In 2011, the wife of the group’s frontman Simon Neil had three miscarriages; that same period saw the drummer Ben Johnston, the twin brother of the group’s bassist James Johnston, join Alcoholics Anonymous. After the blackouts and the missed flights, the drummer was finally acknowledging that he’d become a -liability.

The dark place of hurt and dissonance that these inked alternative rockers had reached is documented on disc 1 of Opposites, but the last song there, The Thaw, is transitional.

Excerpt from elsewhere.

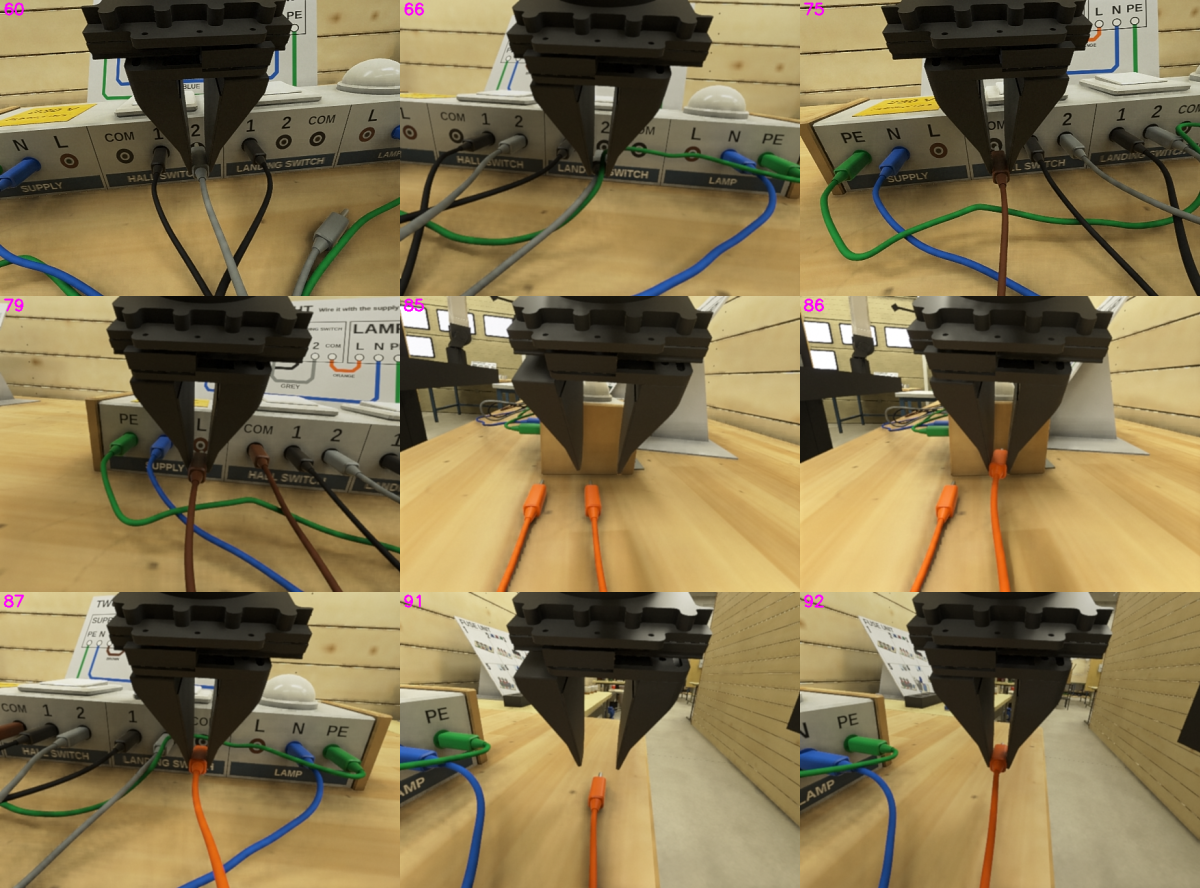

“The secrets in the snow / will always come out in the thaw,” sings Neil on a fine Foo Fighters-like anthem with massed choir. From there the road back is clear, and disc 2 talks about stoicism, healing friendships and a largesse borne of the school of hard knocks.

Neil has said that making a double album was a liberating experience – "a chance to touch all corners of the canvas". Black Chandelier – alternative, certainly, but with one eye on the arenas – is fabulous, and the cryptic A Girl and His Cat exemplifies the kind of urgent, skewed riffs at which the band excel.

But it's on Stingin' Belle and Spanish Radio, though, that they really push the boat out. The former brings Celtic-flavoured guitar curlicues to a Queens of the Stone Age-like onslaught, while the latter adds a touch of Herb Alpert's Tijuana brass to a thrilling arrangement reminiscent of Canadian prog-rockers Rush.

“I got a heart / I got a reason / To love you all / every single person,” sings Neil. It takes guts and a hard-won life-wisdom to be that candid, and Opposites is the real deal.